Perú arrastra su perenne crisis política un año después de la caída de Pedro Castillo

Un año después de su suicidio político, el legado del expresidente Pedro Castillo y las circunstancias que rodearon su destitución continúan generando debate y división en Perú, un país atascado perennemente en una crisis política que no tiene visos de solucionarse a corto y medio plazo.

En medio de una de estas crisis, Castillo fue elegido presidente entre promesas de cambios profundos para un país que antes de su ascenso tuvo tres presidentes en poco más de dos años. Su detención cuando intentaba disolver el Congreso y nombrar un gobierno de emergencia para librarse así de su tercera moción de censura es todo un reflejo de lo que lleva siendo durante años la agitada política peruana.

Castillo se encuentra actualmente en prisión preventiva en el penal de Barbadillo, la conocida como cárcel de los expresidentes, donde comparte instalaciones con otros ilustres de la política peruana, hoy en horas bajas, como son Alejandro Toledo y Alberto Fujimori.

Allí permanece mientras continúa su investigación por supuesta rebelión, conspiración y abuso de autoridad.
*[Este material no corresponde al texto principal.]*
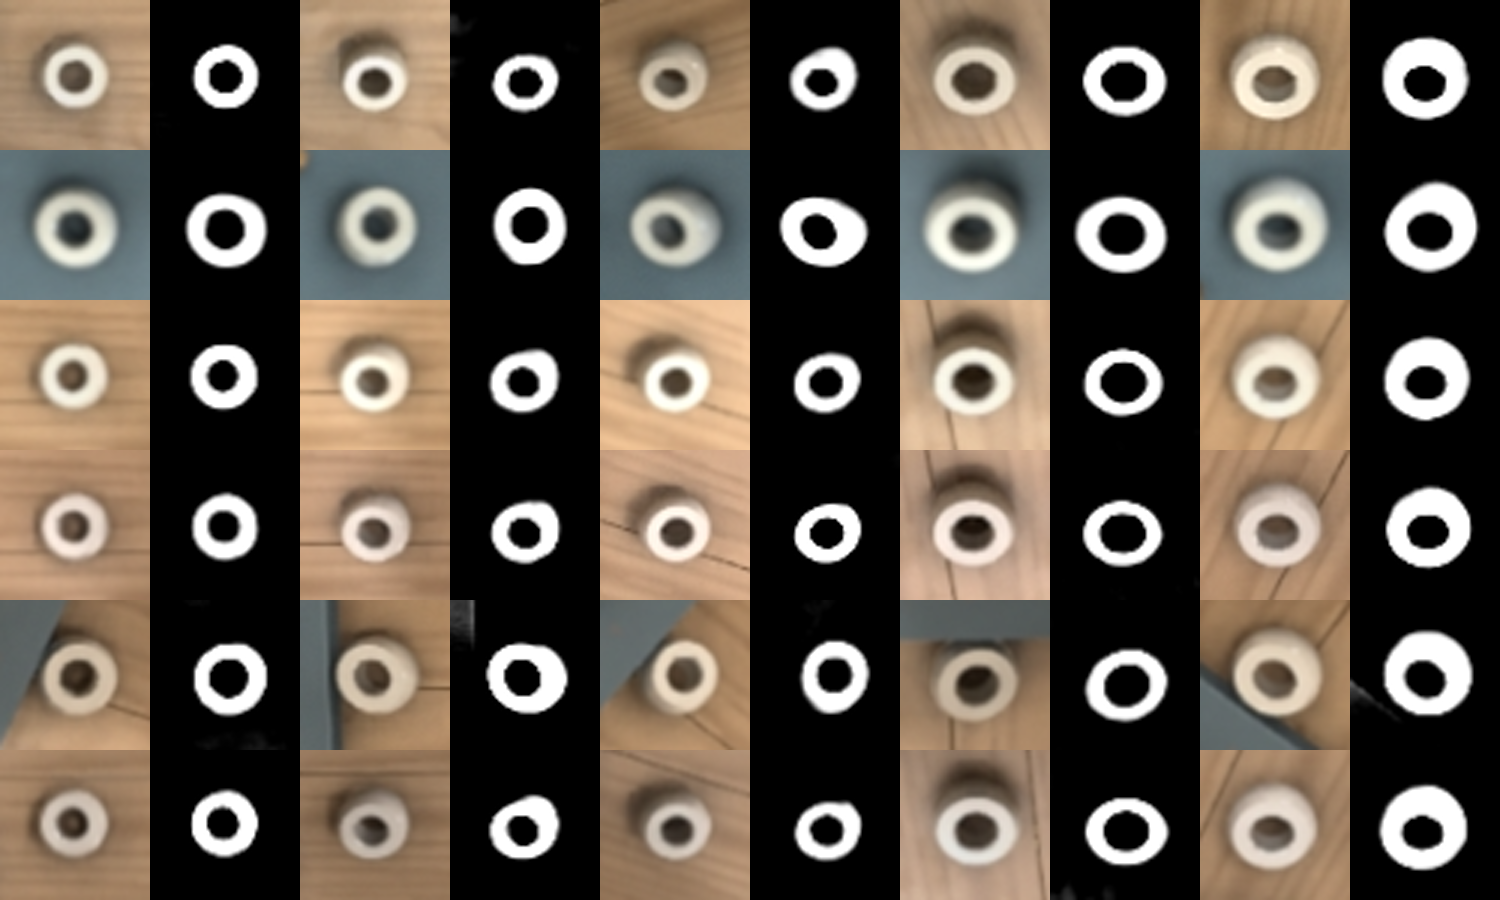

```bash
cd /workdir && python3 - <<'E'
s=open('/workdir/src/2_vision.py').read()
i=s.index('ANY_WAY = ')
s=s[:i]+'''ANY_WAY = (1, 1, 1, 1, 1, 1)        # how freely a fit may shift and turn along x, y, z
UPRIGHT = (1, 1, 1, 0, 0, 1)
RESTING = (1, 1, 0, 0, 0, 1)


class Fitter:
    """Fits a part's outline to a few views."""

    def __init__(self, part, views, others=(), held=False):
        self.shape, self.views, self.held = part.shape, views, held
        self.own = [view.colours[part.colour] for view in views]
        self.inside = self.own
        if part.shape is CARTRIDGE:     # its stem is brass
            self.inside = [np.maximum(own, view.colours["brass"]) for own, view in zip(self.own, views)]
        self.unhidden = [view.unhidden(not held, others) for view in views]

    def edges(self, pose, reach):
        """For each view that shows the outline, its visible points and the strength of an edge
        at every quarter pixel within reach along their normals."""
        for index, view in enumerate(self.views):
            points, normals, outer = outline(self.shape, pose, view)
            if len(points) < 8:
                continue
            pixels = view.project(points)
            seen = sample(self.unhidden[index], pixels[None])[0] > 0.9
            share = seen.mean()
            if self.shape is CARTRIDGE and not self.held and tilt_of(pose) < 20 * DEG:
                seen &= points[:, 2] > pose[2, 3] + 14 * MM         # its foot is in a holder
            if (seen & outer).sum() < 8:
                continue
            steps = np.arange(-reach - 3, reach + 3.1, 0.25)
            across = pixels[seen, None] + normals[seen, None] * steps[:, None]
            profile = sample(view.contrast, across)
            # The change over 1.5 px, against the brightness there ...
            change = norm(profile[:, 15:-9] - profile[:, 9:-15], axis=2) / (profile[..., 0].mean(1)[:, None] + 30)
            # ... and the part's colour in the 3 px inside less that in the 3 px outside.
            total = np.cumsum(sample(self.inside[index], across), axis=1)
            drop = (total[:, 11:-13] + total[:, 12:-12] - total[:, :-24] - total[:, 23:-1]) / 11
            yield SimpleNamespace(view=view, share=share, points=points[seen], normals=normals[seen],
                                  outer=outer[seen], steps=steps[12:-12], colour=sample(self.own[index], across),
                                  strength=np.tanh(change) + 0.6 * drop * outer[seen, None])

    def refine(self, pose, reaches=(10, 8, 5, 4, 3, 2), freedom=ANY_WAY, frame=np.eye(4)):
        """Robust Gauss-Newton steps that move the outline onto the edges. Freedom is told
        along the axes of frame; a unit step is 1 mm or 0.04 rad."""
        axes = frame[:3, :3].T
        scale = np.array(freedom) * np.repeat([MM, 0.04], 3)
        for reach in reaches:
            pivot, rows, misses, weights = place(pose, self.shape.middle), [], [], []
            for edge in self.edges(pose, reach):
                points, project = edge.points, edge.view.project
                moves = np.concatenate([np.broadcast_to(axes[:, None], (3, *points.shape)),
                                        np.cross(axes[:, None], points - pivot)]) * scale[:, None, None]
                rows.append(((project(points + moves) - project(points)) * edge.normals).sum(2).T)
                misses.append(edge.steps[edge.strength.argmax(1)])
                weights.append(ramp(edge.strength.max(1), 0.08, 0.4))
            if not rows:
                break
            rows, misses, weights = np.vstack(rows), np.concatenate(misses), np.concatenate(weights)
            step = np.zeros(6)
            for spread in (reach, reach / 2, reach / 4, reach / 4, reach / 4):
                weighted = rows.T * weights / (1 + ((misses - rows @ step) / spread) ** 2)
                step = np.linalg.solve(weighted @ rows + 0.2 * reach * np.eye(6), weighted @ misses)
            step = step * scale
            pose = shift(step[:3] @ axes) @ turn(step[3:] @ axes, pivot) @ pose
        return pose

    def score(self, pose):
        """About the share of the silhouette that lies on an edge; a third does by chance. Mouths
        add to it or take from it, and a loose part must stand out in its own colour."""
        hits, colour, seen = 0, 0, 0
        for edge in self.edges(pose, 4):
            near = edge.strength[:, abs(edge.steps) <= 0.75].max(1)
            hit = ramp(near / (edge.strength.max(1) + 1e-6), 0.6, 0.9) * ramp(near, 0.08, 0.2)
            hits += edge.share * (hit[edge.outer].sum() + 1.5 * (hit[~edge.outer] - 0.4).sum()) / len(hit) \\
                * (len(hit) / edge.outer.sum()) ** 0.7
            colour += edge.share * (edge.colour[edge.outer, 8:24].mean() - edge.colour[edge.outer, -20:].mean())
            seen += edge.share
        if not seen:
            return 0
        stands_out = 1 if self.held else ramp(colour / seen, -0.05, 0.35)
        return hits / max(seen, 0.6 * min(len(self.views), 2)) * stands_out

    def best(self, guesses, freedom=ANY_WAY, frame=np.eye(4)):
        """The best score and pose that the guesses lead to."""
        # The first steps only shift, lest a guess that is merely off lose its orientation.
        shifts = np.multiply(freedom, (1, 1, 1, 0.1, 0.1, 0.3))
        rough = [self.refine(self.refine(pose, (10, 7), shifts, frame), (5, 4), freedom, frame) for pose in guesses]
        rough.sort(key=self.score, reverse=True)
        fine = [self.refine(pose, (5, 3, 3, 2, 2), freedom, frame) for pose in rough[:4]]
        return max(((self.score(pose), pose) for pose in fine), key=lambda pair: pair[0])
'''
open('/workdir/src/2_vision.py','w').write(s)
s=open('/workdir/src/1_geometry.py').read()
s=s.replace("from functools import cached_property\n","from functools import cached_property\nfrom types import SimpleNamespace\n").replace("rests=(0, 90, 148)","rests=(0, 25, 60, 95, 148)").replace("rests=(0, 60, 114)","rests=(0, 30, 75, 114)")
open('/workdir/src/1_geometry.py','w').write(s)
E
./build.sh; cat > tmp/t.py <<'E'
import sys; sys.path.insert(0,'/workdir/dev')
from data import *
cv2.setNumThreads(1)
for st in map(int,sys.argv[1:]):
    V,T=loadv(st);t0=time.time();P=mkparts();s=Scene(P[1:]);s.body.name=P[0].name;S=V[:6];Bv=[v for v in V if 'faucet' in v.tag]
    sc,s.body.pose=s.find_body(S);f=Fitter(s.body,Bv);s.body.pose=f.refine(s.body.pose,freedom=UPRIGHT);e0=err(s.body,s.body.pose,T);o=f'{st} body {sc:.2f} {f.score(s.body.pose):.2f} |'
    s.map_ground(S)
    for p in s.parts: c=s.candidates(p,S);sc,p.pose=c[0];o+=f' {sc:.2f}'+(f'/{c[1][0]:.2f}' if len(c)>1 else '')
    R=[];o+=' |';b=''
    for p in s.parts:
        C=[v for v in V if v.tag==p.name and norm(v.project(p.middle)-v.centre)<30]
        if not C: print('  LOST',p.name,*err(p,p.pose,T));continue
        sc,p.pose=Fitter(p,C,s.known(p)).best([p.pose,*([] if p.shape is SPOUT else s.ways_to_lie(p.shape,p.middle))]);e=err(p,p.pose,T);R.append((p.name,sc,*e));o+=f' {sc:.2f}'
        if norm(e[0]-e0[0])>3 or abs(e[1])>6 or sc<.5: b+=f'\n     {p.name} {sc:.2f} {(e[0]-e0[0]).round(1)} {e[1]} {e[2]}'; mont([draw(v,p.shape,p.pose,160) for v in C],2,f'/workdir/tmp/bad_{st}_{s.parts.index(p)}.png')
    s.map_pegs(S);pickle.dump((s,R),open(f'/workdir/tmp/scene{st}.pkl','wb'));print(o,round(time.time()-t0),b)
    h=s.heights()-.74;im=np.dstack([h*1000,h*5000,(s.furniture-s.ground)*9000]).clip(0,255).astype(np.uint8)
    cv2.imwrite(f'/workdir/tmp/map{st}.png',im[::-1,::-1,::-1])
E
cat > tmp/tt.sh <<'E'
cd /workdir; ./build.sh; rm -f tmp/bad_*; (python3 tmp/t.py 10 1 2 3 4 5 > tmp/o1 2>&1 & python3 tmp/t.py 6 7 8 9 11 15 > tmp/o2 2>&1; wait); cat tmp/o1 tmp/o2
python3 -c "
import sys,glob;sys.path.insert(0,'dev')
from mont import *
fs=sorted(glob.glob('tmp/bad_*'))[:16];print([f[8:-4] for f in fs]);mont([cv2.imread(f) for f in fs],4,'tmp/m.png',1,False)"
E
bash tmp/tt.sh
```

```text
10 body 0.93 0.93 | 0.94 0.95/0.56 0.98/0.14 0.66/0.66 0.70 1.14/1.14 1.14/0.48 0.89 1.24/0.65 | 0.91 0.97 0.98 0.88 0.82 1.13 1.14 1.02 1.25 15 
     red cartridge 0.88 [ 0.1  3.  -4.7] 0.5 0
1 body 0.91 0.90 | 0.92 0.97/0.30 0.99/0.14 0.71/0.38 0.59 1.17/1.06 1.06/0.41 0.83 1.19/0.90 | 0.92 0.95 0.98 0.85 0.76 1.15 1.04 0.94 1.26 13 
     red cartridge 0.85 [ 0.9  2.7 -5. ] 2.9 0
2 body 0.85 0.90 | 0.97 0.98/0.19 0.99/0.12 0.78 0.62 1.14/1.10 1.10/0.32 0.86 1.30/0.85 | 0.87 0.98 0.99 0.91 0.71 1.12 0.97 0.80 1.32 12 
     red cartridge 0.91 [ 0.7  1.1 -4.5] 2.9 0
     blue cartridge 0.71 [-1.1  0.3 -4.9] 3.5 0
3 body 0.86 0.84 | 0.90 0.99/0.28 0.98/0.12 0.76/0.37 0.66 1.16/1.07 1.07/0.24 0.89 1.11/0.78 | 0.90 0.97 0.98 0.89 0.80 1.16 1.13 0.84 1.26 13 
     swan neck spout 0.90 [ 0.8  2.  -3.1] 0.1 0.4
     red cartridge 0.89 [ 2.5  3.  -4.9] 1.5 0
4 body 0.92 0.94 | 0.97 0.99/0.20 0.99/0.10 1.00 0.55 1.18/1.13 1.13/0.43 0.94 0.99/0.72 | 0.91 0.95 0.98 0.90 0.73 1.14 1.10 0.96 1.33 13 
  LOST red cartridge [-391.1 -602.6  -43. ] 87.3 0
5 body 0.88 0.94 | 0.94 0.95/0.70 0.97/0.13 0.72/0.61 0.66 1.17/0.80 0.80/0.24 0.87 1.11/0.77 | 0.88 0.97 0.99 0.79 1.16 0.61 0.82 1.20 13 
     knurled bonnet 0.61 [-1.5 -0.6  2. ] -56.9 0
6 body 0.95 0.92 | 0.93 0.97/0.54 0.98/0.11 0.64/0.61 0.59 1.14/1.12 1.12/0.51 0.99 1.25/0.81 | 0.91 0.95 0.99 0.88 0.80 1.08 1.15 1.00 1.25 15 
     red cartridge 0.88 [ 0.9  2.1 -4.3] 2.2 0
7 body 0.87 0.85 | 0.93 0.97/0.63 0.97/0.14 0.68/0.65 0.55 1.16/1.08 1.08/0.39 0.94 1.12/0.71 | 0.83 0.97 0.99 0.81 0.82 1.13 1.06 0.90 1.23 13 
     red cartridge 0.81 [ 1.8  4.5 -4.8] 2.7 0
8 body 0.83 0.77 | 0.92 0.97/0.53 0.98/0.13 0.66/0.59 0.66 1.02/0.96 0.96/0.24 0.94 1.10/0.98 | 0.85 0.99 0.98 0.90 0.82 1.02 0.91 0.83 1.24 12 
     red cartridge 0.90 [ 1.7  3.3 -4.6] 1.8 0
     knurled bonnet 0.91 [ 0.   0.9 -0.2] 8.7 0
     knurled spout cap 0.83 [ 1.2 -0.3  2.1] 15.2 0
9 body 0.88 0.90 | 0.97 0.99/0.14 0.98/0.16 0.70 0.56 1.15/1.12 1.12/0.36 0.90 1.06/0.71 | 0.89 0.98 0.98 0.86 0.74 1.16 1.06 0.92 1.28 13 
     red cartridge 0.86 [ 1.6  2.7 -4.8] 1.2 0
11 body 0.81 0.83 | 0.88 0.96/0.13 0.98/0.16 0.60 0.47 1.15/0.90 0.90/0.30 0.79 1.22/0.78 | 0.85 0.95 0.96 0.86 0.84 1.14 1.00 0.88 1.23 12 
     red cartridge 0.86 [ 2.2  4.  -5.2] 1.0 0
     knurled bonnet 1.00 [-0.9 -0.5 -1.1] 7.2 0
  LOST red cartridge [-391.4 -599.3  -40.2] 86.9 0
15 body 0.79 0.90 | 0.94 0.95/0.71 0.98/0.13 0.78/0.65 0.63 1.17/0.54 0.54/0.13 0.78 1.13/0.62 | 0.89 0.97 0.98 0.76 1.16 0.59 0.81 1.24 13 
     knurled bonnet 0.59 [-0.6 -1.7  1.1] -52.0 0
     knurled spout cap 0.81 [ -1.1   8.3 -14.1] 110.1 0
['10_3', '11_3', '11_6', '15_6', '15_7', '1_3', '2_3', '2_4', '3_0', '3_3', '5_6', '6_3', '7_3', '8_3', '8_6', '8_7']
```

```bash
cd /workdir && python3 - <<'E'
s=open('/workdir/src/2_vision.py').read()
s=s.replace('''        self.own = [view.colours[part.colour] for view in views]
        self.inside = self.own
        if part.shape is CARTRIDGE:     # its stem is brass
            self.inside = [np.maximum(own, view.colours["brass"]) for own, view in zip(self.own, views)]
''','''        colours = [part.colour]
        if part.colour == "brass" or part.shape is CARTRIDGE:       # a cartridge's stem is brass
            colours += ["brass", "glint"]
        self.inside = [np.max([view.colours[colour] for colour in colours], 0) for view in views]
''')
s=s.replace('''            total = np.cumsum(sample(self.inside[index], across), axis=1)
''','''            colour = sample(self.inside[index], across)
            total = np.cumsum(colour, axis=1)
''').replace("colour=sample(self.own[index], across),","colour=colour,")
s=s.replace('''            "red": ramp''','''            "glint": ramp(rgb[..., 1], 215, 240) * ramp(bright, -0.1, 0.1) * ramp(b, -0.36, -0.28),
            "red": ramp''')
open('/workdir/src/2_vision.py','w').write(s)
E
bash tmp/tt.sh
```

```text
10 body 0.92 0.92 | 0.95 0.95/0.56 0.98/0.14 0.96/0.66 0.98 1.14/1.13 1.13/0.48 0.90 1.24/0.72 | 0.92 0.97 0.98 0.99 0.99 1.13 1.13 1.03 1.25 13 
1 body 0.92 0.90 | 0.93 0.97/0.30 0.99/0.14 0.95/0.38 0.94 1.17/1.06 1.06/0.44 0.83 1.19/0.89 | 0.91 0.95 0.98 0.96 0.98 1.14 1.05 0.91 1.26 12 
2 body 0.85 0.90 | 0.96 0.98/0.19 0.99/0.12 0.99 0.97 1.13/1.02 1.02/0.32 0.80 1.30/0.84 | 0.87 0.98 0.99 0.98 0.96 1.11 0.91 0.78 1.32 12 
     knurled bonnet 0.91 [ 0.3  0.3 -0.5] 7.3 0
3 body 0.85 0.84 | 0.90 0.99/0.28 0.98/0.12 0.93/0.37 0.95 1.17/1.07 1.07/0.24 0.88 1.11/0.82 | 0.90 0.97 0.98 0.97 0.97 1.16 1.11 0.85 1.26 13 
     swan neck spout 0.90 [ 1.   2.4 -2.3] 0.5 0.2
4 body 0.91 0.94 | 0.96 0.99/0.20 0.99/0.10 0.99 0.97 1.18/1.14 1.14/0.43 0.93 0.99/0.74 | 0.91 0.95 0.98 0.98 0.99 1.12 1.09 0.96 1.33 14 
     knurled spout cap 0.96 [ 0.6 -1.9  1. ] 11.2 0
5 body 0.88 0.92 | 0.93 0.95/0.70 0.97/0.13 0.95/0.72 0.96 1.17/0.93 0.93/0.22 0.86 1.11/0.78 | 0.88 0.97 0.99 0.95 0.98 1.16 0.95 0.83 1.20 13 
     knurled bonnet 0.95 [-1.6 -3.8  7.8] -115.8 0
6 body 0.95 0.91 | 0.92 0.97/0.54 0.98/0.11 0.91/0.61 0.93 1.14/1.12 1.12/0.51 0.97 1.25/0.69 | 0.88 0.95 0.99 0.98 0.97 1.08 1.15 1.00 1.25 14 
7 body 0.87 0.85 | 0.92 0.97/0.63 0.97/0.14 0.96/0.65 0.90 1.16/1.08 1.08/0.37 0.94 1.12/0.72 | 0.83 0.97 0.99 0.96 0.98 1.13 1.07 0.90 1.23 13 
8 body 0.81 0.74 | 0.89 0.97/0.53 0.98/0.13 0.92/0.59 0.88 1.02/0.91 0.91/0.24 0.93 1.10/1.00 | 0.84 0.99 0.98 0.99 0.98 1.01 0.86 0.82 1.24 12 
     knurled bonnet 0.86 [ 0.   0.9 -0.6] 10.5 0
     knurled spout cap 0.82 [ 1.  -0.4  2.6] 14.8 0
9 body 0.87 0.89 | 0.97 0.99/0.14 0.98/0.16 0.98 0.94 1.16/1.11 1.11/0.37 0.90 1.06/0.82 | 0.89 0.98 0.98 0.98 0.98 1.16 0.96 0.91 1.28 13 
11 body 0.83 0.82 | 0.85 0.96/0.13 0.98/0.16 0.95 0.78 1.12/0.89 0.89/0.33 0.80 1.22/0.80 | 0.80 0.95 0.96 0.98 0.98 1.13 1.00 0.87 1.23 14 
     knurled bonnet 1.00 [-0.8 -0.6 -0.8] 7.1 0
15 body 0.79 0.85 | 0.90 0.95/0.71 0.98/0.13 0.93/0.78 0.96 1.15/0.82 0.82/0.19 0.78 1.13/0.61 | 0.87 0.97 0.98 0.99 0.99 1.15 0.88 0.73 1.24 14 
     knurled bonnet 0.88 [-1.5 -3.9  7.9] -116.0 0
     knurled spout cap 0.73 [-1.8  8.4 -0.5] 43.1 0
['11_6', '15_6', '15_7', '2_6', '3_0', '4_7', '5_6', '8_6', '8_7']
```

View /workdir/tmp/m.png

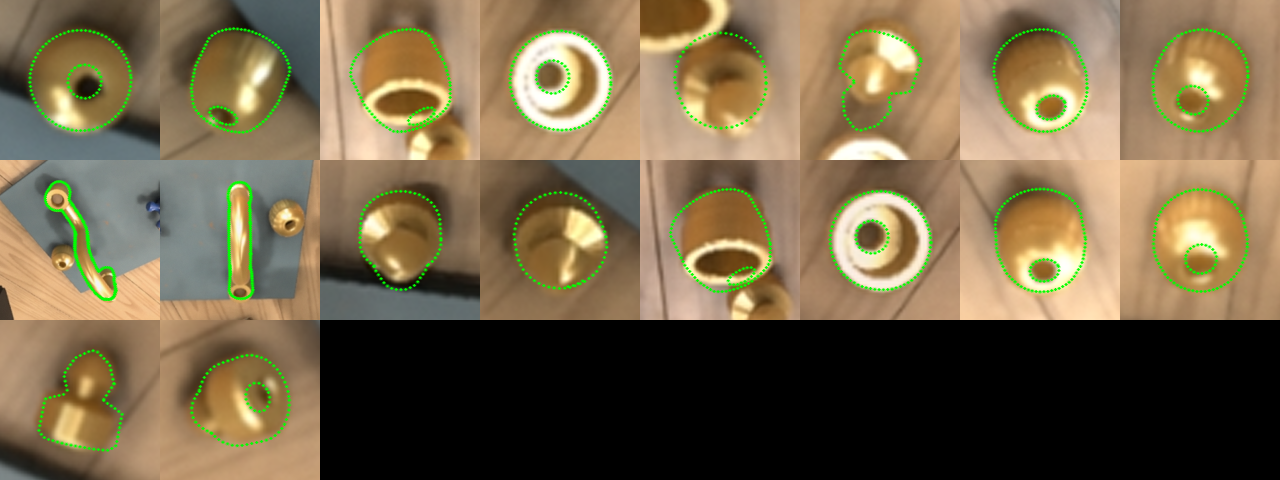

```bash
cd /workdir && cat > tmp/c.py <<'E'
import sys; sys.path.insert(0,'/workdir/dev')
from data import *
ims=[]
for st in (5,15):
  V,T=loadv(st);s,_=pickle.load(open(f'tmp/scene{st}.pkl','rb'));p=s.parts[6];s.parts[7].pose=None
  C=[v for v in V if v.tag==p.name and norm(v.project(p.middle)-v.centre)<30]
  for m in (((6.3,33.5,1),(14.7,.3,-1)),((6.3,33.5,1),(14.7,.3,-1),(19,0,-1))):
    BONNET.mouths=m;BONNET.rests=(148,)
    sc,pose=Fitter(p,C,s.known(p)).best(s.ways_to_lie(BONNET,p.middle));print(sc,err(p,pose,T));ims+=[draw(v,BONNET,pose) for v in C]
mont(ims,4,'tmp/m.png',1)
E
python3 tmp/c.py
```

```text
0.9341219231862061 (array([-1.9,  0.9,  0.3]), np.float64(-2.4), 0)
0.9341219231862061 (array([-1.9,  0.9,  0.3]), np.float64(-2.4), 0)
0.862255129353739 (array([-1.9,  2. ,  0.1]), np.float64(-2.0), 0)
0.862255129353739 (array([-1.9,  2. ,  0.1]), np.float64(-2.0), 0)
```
Justo cuando se cumpla un año de su caída este jueves, el Poder Judicial valorará su petición para anular su prisión preventiva.

No obstante, su liberación está lejos de producirse por el momento, puesto que a esta reclusión se le suma otra de 36 meses por un supuesto caso de corrupción que le sitúa como cabecilla de una organización criminal tejida en torno al Ministerio de Vivienda y Petro Perú.

CRISIS PERMANENTE

El mandato de Castillo fue un fiel reflejo de lo que es la política peruana. Una inestabilidad que quedó manifiesta en los cinco equipos de gobierno –con más de 70 ministros– que tuvo en solo 16 meses. Incapaz de dotar de estabilidad y rumbo al país, tuvo que vérselas además con un Congreso hostil, perdiendo incluso el apoyo de su propio partido, Perú Libre, tras las desavenencias con su líder, Vladimir Cerrón.

A los problemas de liderazgo de algunos mandatarios, se les suma un sistema de partidos a los que se les reprocha su incapacidad para recoger las demandas de la población y de fomentar la ingobernabilidad del país, con la recurrente amenaza de la vacancia presidencial sobrevolando la figura del presidente.

Este recurrente cambio de mandatarios está más ligado al diseño de las instituciones peruanas, que facilitan tanto al Congreso como al presidente anular las facultades del otro, que a los casos de corrupción que han podido perseguir a quienes un día ocuparon Casa Pizarro.

Esta inestabilidad –con Dina Boluarte son ya seis presidentes en cuatro años– además ha hecho que desde las últimas tres décadas no se hayan impulsado nuevas reformas estructurales, afectando seriamente a su economía.

UNA CAÍDA QUE NO HA CAMBIADO NADA

El cese de Castillo trajo para Perú una de sus peores crisis recientes, con casi medio centenar de muertos por la represión de las fuerzas de seguridad en las protestas por su detención y en contra de quien tomó el mando, la que era hasta ese momento su vicepresidenta, Dina Boluarte, cuyo mandato ha quedado en entredicho.

La llegada de la primera presidenta en la historia del país no ha resuelto como se creía esta crisis, cuyo último capítulo se resiste a ser escrito. Las protestas exigiendo su dimisión y la convocatoria de elecciones continúan, enfrentándose además a serias acusaciones de crímenes de lesa humanidad por aquellas muertes en las manifestaciones de principios de año.

Mientras tanto, la convulsa situación del país no se detiene y el nombre de Boluarte se escucha en los mismos reproches que en su día acuciaron a Castillo, como los cuestionables nombramientos de varios altos cargos, el supuesto plagio de sus trabajos, o las sospechas sobre el origen de la financiación de sus campañas.

No obstante, Boluarte, a diferencia de Castillo, ha tenido un equipo de gobierno más sólido y ha sabido lidiar con un Congreso donde no han prosperado ninguno de los intentos por hacerla caer. La presidenta sigue desoyendo las demandas de quienes se manifiestan exigiendo un adelanto de las elecciones, previstas si no cambia de opinión para 2026.

Hasta entonces, Boluarte tiene por delante el mayúsculo reto de alcanzar acuerdos de gobernabilidad y refuerzo de las instituciones con un Congreso que ha dado ya en numerosas ocasiones muestras de mirar más por sus propios intereses partidistas y una sociedad civil que no le perdona cómo alcanzó el poder y su frialdad con respecto a las muertes en las protestas.